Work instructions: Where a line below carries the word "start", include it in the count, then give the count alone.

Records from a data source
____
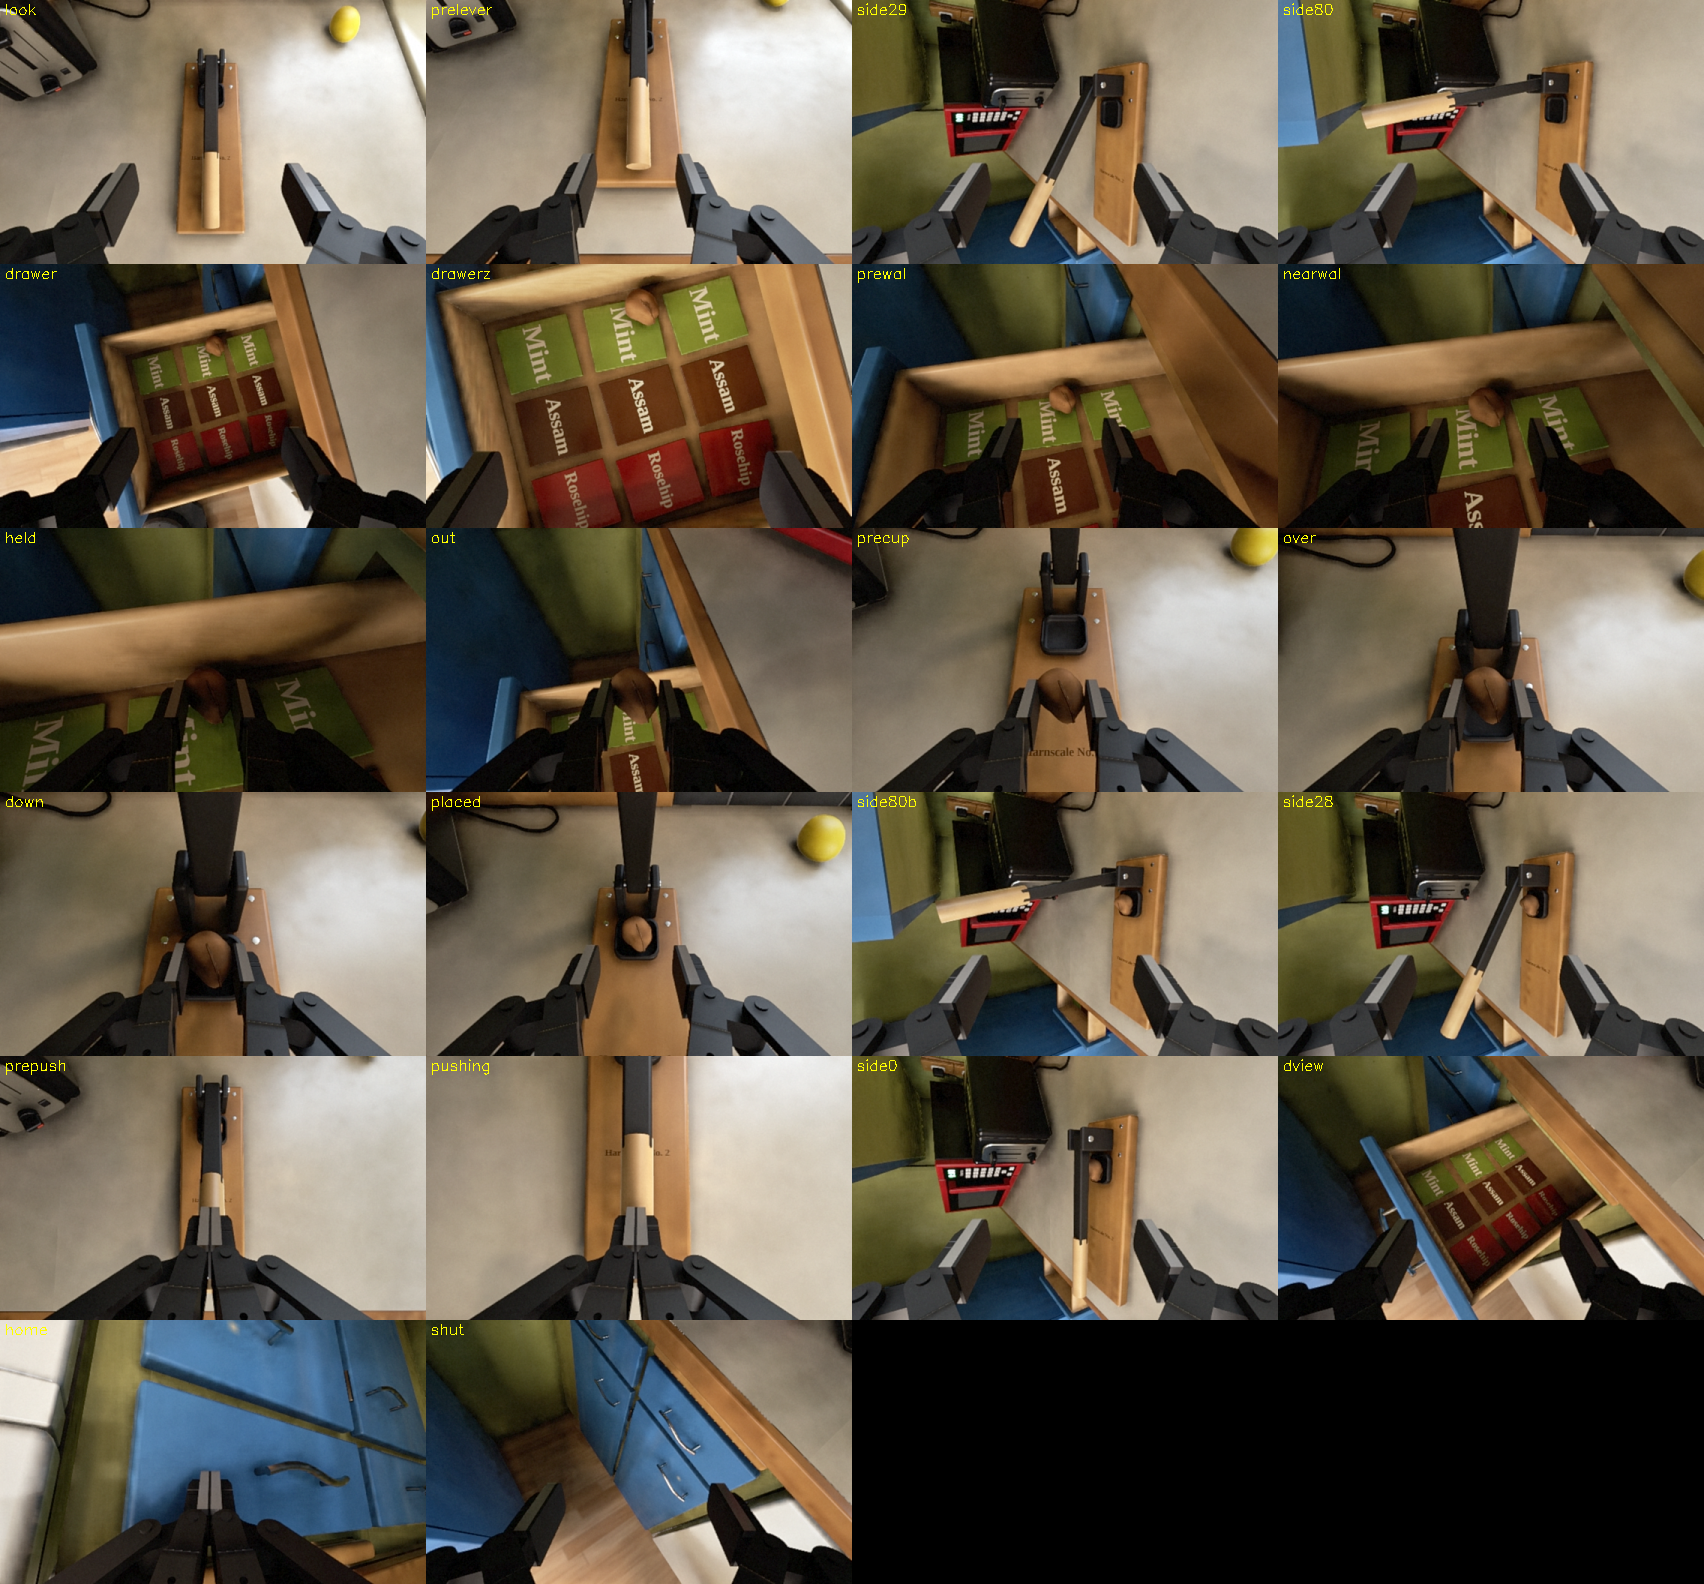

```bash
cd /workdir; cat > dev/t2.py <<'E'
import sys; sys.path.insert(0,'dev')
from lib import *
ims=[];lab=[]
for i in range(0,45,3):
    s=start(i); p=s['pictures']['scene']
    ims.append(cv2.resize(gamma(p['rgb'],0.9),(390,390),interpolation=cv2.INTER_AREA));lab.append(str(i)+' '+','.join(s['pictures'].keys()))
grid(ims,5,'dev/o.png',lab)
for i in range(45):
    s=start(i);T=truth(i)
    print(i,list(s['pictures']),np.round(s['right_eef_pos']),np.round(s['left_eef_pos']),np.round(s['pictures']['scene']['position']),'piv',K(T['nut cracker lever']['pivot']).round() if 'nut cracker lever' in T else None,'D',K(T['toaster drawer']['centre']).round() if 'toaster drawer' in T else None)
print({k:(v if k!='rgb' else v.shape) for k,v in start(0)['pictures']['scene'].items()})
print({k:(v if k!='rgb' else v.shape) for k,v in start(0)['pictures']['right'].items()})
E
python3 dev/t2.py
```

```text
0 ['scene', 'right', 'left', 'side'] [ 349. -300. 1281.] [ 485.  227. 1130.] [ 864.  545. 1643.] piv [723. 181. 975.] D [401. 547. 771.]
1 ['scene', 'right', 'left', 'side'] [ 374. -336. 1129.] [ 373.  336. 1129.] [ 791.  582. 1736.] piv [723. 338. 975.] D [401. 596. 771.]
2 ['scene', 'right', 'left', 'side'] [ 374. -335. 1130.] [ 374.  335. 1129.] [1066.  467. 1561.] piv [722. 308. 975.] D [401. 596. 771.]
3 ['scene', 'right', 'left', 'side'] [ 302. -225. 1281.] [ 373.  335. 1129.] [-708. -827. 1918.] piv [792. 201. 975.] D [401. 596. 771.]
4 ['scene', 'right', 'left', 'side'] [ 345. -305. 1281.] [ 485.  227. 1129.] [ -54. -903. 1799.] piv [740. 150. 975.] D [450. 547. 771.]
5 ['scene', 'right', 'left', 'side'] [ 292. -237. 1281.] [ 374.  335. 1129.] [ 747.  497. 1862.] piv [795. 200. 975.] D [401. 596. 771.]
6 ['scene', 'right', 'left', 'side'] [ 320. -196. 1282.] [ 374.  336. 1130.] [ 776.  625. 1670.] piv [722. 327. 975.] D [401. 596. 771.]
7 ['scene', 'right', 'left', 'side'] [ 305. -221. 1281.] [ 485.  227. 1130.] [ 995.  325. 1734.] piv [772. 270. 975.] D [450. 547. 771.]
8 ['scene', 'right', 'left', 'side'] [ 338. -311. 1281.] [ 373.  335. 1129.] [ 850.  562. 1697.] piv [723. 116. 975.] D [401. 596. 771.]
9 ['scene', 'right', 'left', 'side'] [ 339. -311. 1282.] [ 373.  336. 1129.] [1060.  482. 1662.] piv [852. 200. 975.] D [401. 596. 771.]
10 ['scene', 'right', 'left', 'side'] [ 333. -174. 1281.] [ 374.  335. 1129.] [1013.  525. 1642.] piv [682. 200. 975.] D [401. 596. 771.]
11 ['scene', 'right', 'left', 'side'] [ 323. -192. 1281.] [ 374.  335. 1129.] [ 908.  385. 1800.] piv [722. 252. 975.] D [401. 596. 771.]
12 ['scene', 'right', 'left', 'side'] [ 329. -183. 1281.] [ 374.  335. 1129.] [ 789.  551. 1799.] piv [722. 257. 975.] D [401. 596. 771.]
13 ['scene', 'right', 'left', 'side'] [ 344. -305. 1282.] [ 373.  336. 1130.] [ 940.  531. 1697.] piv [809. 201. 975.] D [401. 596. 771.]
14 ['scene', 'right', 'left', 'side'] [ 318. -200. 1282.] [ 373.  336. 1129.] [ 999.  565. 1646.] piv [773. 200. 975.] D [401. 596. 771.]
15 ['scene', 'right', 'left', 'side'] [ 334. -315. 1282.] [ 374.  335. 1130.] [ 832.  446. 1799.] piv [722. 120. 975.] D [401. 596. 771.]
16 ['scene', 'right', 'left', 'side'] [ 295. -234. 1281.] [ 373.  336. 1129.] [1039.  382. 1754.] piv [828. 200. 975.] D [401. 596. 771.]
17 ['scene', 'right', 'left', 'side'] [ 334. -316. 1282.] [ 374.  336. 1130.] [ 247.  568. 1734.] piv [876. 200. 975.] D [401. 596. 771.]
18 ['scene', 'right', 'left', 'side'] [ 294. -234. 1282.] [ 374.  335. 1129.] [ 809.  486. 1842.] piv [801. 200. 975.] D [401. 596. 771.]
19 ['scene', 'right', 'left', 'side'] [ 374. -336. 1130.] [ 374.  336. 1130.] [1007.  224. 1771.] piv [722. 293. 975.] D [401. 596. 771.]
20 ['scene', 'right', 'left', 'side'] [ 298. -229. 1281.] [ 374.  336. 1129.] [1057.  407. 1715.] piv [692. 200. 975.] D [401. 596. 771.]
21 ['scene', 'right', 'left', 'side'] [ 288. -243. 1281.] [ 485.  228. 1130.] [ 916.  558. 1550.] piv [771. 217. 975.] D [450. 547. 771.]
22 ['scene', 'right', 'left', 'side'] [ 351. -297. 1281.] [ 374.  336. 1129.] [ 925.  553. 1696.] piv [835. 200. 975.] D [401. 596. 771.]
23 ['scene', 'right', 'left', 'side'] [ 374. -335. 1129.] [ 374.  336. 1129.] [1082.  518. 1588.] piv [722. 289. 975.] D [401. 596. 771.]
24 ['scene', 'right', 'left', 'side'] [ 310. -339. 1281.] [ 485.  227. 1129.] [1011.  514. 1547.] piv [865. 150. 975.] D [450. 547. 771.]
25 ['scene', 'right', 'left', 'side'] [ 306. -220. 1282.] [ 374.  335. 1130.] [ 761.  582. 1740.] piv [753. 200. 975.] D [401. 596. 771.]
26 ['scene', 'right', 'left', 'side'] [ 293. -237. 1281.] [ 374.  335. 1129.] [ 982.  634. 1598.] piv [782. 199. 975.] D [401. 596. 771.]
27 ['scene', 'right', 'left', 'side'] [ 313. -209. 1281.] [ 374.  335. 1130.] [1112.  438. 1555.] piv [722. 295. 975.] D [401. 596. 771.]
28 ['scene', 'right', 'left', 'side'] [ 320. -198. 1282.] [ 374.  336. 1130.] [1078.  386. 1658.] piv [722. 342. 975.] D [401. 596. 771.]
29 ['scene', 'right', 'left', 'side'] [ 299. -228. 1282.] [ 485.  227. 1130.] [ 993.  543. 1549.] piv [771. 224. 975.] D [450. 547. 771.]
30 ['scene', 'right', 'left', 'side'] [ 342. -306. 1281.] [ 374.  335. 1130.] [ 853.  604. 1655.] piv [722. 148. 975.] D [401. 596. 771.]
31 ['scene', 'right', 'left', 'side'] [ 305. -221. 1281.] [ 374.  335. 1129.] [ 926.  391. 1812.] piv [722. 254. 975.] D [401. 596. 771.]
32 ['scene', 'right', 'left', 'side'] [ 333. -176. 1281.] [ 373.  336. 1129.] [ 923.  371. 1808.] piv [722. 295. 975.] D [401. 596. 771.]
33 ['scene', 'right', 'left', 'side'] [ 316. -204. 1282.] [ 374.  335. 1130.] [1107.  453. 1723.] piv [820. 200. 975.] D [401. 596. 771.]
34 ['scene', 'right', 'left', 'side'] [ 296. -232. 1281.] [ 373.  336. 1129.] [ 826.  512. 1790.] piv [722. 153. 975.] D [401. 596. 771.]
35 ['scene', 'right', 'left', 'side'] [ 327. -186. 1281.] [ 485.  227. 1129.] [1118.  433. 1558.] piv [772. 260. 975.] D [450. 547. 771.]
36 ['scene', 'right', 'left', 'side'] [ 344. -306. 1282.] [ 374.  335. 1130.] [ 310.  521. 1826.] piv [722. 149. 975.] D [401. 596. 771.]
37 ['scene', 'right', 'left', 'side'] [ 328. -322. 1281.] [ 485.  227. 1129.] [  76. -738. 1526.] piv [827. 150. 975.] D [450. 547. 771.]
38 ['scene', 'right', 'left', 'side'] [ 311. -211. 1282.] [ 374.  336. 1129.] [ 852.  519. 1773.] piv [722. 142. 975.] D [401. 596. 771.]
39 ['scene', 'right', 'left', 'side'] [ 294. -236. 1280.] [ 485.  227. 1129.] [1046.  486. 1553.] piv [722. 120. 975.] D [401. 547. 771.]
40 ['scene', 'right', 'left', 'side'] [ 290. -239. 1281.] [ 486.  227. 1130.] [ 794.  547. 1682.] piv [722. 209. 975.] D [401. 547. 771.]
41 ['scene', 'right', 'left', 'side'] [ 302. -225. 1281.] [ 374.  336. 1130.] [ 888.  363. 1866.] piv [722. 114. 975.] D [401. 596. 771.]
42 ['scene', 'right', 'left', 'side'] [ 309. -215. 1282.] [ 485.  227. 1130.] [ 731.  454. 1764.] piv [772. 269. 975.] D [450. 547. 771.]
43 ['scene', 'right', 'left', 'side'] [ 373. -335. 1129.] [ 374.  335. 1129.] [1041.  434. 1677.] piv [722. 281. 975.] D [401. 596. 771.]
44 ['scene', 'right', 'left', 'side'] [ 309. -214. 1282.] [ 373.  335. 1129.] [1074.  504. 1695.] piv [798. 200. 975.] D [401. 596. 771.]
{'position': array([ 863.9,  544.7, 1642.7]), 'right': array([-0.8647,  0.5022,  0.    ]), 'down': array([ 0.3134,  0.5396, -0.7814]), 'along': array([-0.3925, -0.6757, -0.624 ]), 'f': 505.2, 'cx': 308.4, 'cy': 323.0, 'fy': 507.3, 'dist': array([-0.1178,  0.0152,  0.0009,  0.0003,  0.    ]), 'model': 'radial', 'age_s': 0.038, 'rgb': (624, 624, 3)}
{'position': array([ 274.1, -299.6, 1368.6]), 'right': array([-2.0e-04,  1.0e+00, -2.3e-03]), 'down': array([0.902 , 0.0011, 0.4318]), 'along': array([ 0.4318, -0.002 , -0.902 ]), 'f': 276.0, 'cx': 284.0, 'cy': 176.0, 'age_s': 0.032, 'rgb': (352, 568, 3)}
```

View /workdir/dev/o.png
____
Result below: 4